Heh - I'm waiting for people to give me details (like the lamented SezaGeoff's post) about how they work... Or are all of you guys who use 'em the "I don't care if it's magic, s'long as it works!" type? And Doug, you are actually *very* close on nomenclature... but not quite there.
 
"I'm waiting for people to give me details (like the lamented SezaGeoff's post) about how they work..." How it works is more or less conventional ignition for a center-fire cartridge, but the explosive rounds are spin-armed, which is to say that they need to be fired and traverse a certain distance before they arm, something like 20 meters I think. Thus, they cannot be dropped, thrown or otherwise used for their intended purpose without some other fusing (if improvising a mine or something). Single shot, the M79 is break-open, the M203 a forward sliding tube under the main weapon (say, M16 or CAR-15) with a separate trigger and sights. My rig (and a heckuva' John Wayne picture) is here: http://www.lcompanyranger.com/usweapons/xm203page.htm I'm on my way out the door for S. America at the moment, so will leave details on nomenclature to those with a lil' more time. It looks long for N M433, so maybe M381/M441? "The firing pin strikes the primer, whose flash ignites the propellant in the brass powder-charge cup inside the high-pressure chamber. The burning propellant produces 35,000 psi (2,461 kg/cm≤) chamber pressure, which ruptures the brass powder-charge cup at the vent holes. This allows the gases to escape to the low-pressure chamber in the cartridge case, where the pressure drops to 3,000 psi (211 kg/cm≤) and propels the grenade from the muzzle at a velocity of 250 fps (76 mps).
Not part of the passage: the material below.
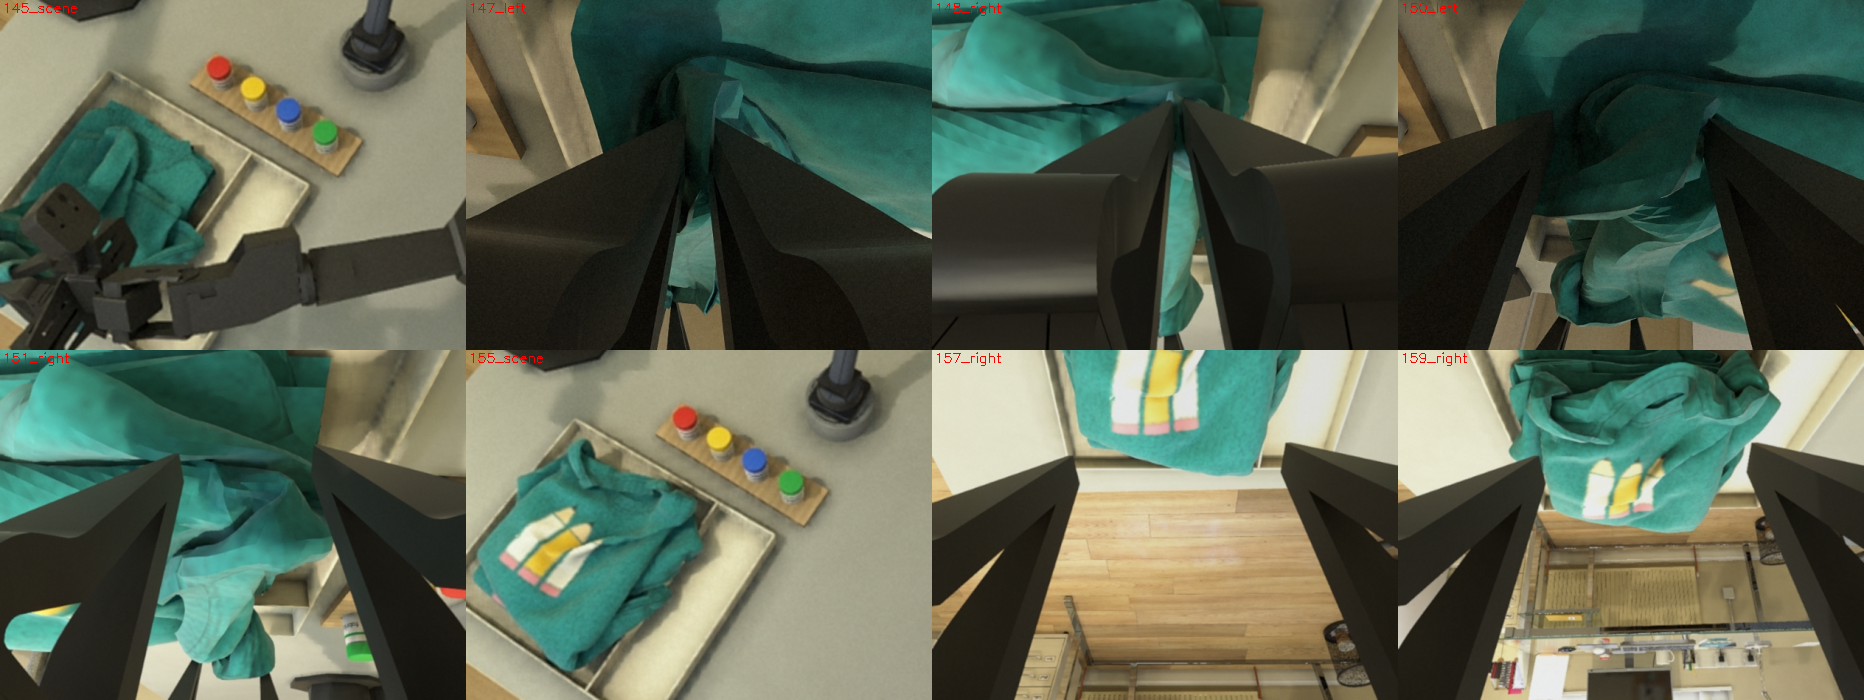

The rifling in the barrel causes the grenade to rotate. The grenade's 37,000-rpm right-hand spin stabilizes the grenade during flight and applies enough rotational force to arm the fuze."
 
Ah - Not fair. Some Scrup'l did quick work with a can of 7955 Silver Metalic Rust-Oleum.
 
OK... it's looking more like the usual Whatziss you host around here, John! Much less like the previous picture, which was very phallic. This one, on the other hand... well, let's just say it has too many sharp edges.
 
Is it some kind of WP incendiary grenade?
 
Good thing I didn't guess M407A1: http://www.autoweapons.com/products/destructivedevices.html (scroll down to "HE Practice Grenades- $350). Could you confirm it's a 40mm x 46SR vice a 40mm x 53SR? Cheers JMH
 
I was wondering if someone was going to find that page... and no I can't. I don't own this particular one.